An Economic Interpretation of the Constitution of the United States by Charles A. Beard, 1913, Edited Excerpts

 

The protection of property rights lay at the basis of the new system; however, there is in the Constitution no provision for property qualifications for voters or for elected officials and representatives. Only one branch of new government, the House of Representatives, was required to be elected by popular vote; and a safeguard was secured by the indirect process. Nearly all of the state constitutions then in force provided real or personal property qualifications for voters anyway, and radical democratic changes did not seem perilously near.

 

The House of Representatives springs from the mass of the people whom the states may see fit to enfranchise.

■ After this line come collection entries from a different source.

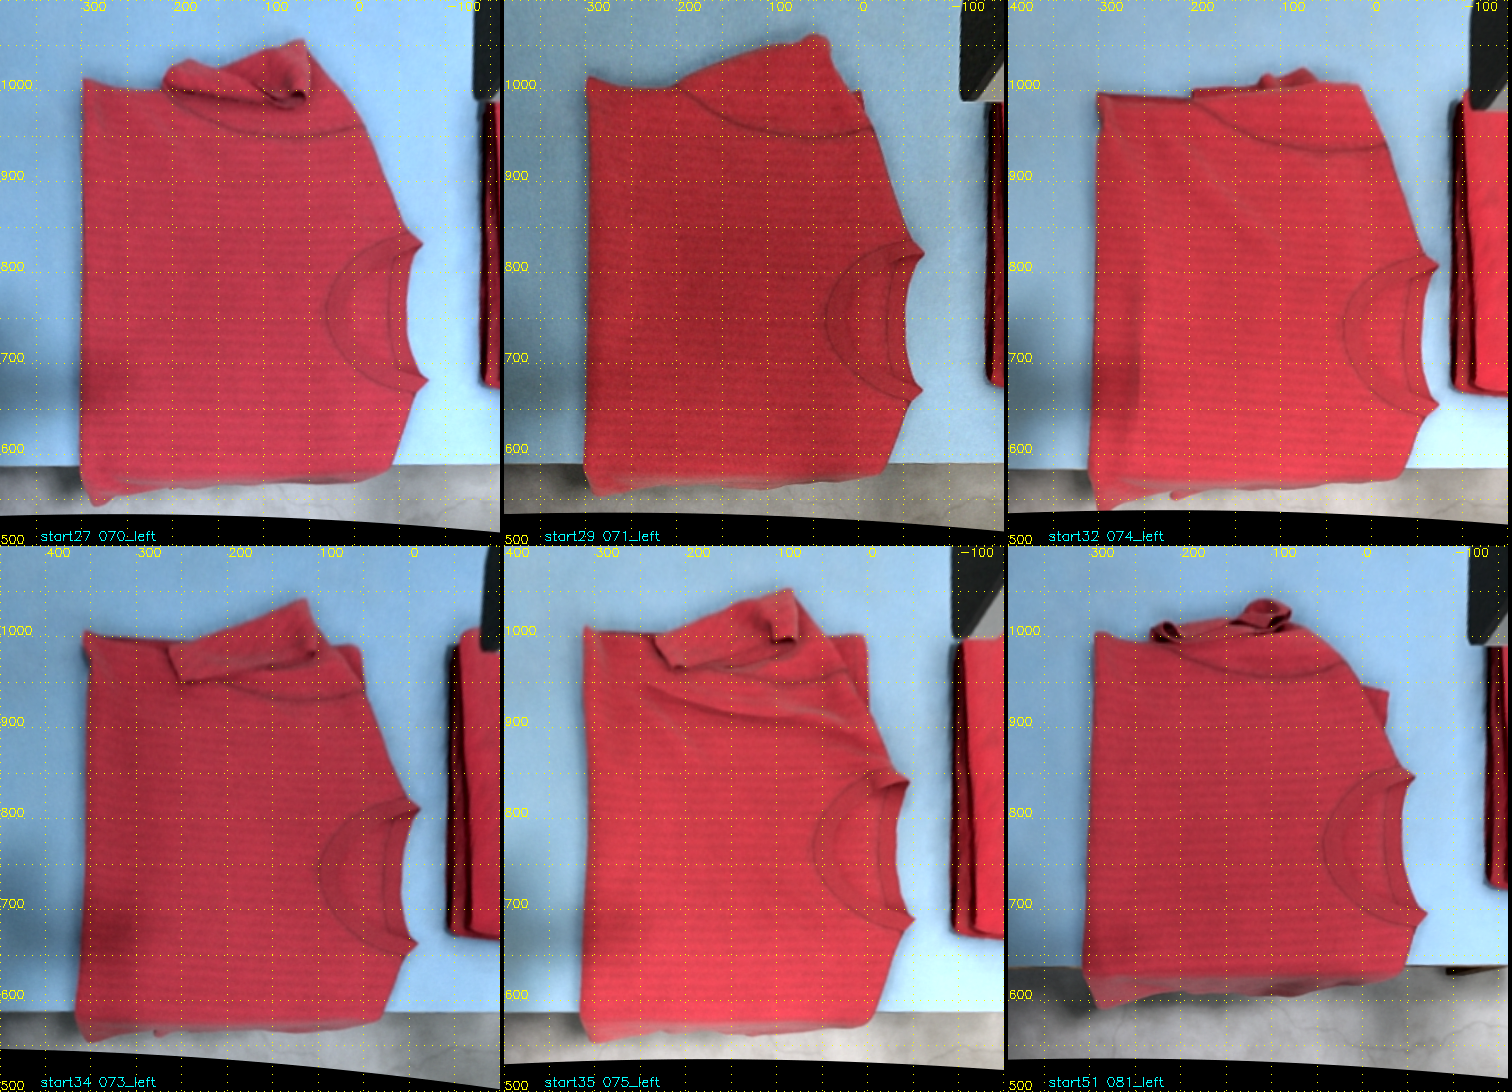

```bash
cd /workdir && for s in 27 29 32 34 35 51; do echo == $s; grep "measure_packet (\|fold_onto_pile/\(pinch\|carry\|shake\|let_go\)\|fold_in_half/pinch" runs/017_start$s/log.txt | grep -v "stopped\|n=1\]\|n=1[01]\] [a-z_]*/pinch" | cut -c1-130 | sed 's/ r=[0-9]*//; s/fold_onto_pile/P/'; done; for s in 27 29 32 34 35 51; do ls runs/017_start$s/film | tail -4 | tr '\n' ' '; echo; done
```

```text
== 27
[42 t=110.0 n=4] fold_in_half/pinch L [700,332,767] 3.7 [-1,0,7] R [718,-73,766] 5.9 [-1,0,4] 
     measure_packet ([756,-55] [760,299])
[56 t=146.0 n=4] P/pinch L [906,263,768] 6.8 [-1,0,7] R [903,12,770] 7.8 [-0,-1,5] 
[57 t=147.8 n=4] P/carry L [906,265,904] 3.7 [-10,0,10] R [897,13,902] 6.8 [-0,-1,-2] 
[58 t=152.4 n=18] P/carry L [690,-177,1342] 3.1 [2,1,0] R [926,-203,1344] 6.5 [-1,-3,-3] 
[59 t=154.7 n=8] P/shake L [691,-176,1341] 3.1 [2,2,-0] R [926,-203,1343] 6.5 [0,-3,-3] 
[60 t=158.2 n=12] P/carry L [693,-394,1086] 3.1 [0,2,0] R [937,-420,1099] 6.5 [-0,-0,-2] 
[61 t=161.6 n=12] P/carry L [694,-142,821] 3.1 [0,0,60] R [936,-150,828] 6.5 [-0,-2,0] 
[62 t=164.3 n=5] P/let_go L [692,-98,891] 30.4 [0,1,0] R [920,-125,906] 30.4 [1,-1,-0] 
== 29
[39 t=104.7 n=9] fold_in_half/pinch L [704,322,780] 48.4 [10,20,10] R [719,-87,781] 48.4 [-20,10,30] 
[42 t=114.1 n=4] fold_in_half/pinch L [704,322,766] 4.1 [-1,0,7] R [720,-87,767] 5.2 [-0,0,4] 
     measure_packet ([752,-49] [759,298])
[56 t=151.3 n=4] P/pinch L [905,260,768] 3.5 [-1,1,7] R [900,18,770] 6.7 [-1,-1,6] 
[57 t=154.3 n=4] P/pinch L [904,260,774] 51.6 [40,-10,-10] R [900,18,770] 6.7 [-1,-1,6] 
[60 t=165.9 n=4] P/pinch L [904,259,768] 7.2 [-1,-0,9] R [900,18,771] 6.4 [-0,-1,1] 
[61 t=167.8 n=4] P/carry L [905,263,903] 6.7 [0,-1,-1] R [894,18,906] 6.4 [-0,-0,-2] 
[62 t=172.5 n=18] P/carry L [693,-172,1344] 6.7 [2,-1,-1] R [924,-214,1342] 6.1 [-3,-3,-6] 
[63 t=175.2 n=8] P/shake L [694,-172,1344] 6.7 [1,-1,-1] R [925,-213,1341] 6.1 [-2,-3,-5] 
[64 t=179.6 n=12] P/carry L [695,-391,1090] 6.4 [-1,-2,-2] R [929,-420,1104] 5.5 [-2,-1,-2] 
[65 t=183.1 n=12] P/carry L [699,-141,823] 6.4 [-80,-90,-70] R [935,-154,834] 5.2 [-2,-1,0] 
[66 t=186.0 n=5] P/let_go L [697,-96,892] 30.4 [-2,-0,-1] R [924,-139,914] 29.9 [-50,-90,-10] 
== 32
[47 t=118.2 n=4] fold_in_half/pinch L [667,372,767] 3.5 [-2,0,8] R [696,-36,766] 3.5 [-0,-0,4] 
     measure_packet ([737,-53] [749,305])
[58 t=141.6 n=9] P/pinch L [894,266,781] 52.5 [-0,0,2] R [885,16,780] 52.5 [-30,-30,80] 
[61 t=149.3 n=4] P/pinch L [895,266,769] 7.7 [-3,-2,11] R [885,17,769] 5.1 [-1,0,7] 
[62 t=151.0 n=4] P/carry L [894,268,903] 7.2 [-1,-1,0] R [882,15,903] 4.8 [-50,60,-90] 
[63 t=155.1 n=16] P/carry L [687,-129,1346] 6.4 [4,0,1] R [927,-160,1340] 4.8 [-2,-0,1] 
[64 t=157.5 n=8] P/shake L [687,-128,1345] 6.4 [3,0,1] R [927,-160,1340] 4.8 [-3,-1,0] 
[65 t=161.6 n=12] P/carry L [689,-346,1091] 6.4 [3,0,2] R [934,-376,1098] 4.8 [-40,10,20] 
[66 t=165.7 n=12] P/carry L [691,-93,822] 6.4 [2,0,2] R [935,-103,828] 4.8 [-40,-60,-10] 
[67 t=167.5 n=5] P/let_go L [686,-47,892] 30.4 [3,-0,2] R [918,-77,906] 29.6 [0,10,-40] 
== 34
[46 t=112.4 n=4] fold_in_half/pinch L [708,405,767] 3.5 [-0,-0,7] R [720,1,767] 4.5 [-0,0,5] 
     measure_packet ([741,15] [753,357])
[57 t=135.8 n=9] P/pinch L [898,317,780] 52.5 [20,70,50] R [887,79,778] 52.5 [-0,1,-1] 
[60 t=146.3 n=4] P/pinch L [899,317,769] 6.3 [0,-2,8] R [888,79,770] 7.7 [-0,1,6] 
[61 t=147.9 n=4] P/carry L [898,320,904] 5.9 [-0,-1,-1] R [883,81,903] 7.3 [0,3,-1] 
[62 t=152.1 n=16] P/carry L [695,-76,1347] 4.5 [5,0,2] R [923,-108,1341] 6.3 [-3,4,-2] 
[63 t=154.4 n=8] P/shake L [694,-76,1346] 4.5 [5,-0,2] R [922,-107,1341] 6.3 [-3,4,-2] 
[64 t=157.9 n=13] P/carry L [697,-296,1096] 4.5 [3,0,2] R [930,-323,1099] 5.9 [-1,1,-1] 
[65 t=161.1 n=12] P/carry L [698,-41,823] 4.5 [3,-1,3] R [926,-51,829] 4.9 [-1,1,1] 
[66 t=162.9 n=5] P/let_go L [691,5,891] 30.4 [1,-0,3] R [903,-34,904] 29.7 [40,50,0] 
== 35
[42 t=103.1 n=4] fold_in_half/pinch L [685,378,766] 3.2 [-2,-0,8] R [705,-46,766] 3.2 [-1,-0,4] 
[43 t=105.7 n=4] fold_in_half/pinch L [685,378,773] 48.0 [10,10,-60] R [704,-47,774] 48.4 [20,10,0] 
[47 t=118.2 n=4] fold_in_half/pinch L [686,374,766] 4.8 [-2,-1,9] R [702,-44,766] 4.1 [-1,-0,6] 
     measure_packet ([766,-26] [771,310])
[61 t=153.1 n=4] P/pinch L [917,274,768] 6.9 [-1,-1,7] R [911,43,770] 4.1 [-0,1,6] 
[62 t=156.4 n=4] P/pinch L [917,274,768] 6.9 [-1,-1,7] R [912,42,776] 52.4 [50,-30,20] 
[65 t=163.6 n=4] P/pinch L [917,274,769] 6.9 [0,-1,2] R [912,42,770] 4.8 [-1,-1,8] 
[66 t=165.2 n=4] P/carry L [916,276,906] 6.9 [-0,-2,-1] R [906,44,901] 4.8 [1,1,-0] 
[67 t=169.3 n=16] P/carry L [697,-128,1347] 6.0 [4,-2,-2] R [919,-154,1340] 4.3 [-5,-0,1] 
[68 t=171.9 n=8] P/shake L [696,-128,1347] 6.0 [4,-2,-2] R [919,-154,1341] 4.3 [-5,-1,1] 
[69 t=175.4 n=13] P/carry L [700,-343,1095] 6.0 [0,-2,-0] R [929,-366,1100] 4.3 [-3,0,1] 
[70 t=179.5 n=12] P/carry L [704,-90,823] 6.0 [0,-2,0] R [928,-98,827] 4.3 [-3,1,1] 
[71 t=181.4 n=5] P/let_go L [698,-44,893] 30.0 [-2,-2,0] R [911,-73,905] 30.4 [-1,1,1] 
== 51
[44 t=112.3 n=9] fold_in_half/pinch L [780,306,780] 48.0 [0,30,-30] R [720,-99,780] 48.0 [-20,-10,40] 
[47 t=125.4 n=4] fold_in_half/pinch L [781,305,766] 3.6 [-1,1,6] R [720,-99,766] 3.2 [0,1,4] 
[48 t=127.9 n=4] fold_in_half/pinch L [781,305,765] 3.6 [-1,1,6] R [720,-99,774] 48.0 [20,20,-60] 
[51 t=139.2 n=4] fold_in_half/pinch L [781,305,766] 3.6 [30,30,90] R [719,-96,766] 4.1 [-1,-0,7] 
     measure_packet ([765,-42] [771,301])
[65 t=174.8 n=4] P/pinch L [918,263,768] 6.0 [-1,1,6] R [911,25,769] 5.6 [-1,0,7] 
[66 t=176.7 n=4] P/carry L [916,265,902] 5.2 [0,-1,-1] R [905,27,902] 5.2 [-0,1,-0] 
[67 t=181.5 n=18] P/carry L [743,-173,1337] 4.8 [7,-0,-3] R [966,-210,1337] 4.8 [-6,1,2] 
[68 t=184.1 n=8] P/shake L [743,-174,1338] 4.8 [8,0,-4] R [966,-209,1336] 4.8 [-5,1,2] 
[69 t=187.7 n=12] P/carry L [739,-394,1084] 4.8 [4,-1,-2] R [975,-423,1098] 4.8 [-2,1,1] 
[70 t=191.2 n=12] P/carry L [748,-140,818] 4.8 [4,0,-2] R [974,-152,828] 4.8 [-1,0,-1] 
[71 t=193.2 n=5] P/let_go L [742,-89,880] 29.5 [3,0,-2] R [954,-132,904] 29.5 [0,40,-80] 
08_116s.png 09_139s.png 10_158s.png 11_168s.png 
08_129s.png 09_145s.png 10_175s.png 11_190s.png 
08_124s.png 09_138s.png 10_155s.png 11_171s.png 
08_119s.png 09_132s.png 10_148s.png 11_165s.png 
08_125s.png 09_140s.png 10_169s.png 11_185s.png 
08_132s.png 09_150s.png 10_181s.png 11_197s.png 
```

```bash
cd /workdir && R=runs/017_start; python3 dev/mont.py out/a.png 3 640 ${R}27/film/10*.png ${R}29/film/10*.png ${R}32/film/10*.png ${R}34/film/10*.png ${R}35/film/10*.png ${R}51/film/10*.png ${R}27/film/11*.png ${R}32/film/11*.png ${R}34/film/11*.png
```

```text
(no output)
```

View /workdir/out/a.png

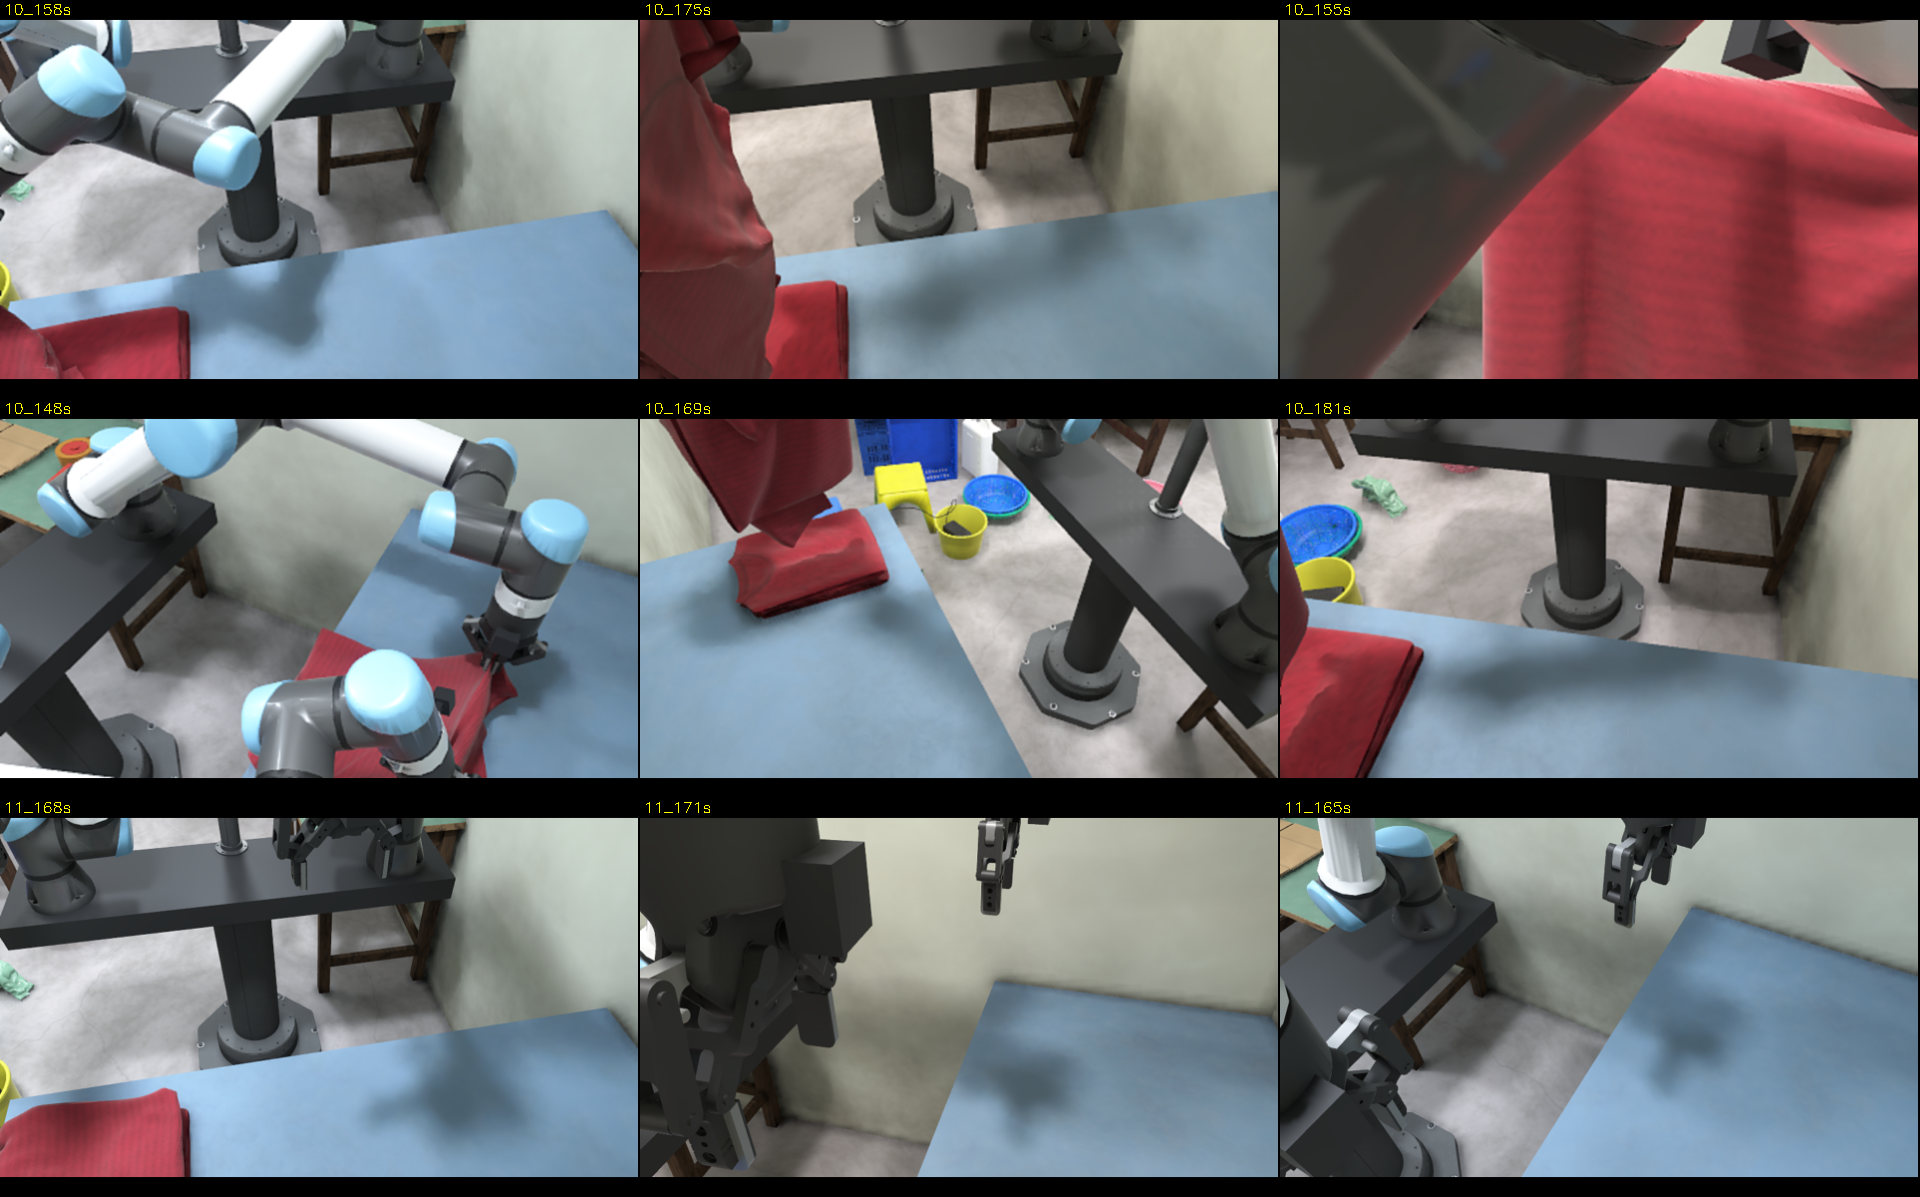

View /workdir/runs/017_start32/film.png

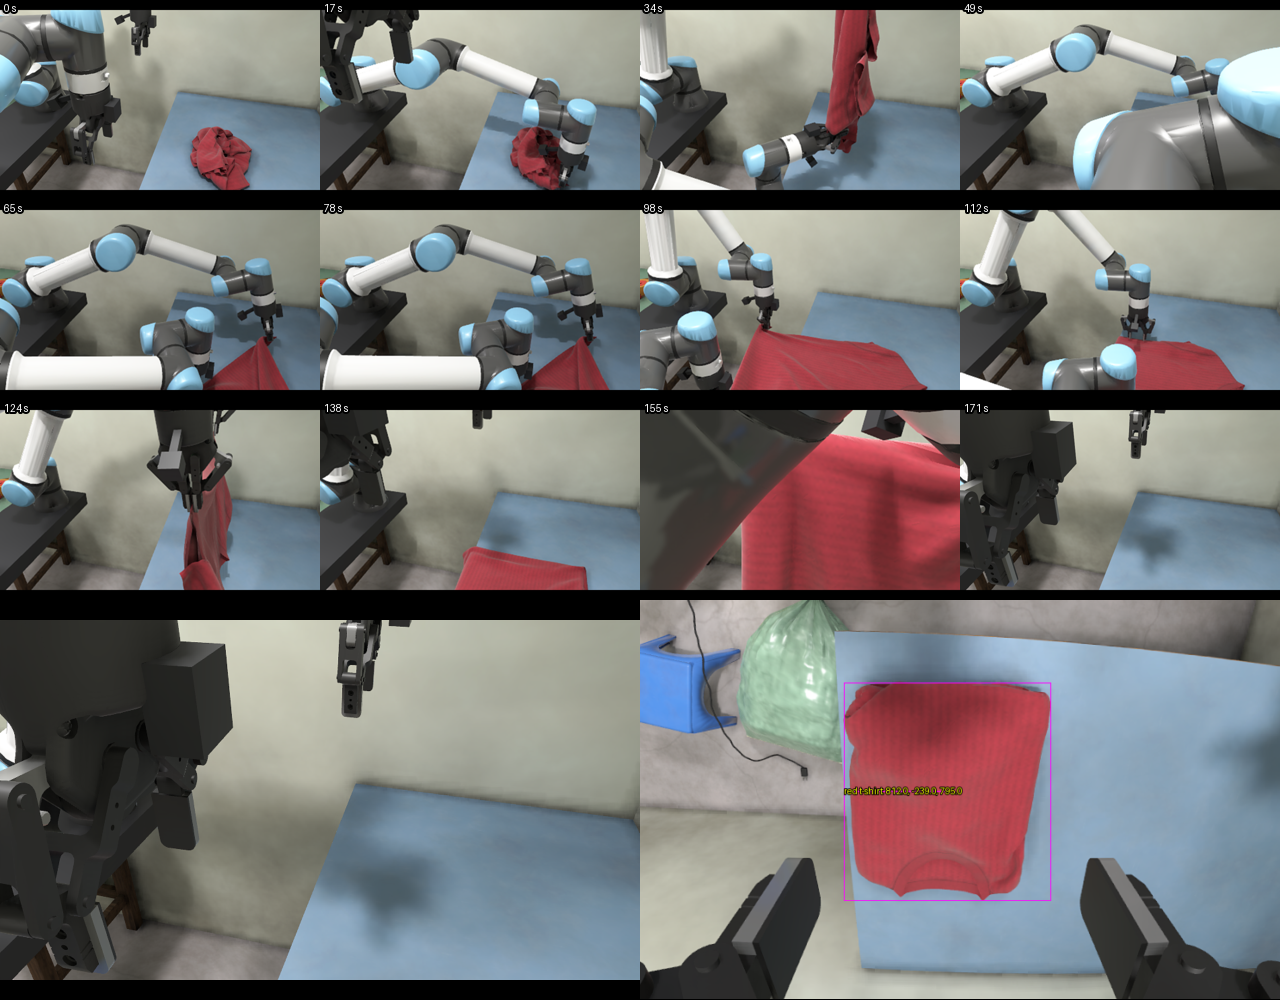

The Senate is elected by the legislatures of the states, which were, in 1787, almost uniformly based on property qualifications. The President is to be chosen by electors selected by the legislatures. The judiciary is to be chosen by the President and the Senate, both removed from direct popular control and holding for longer terms than the House.

 

The taxing power was afforded the revenues that were to discharge the public debt in full. Provision was made for this discharge in Article VI to the effect that “All debts contracted and engagements entered into before the adoption of this Constitution shall be valid against the United States under this Constitution as under the Confederation.”

 

Congress was given plenary power to raise and support military and naval force, for the defense of the country against foreign and domestic forces. These forces were to be at the disposal of the President in the execution of national laws; and to guard the states against renewed attempts of “desperate debtors” like Shays. The army and navy are considered by the authors of The Federalist as genuine economic instrumentalities.

 

These were the great powers conferred on the new government: taxation, war, commercial control, and disposition of western lands. Through them public creditors may be paid in full, domestic peace maintained, advantages obtained in dealing with foreign nations, manufactures protected, and the development of the territories go forward in full swing. Contracts are to be safe, and whoever engages in a financial operation, public or private, may know that state legislatures cannot destroy overnight the rules by which the game is played.

 

The most unequivocal printed criticism of the Constitution from the democratic point of view was that of “Lycurgus,” who posed as an aristocrat defending the Constitution. The House, he declared, was a pretended concession to democracy, but in reality it had little power, since it was checked by the Senate and by the President. It was elected for two years, with no provision for rotation, so the members would not have to mix with the citizens, would be under the eye of the aristocracy and would come to act like the aristocrats. The Senate was a house of gentlemen, serving for long terms, while the power of the President over the army, treaties, and appointments was appropriate to an aristocratic system. The state, left with little power, would be absorbed, while the Supreme Court would hear almost all questions and would help to put down any uprising. Finally, freedom of the press, of speech, and the right of habeas corpus would be denied. Altogether, for the aristocrats, the Constitution was ideal.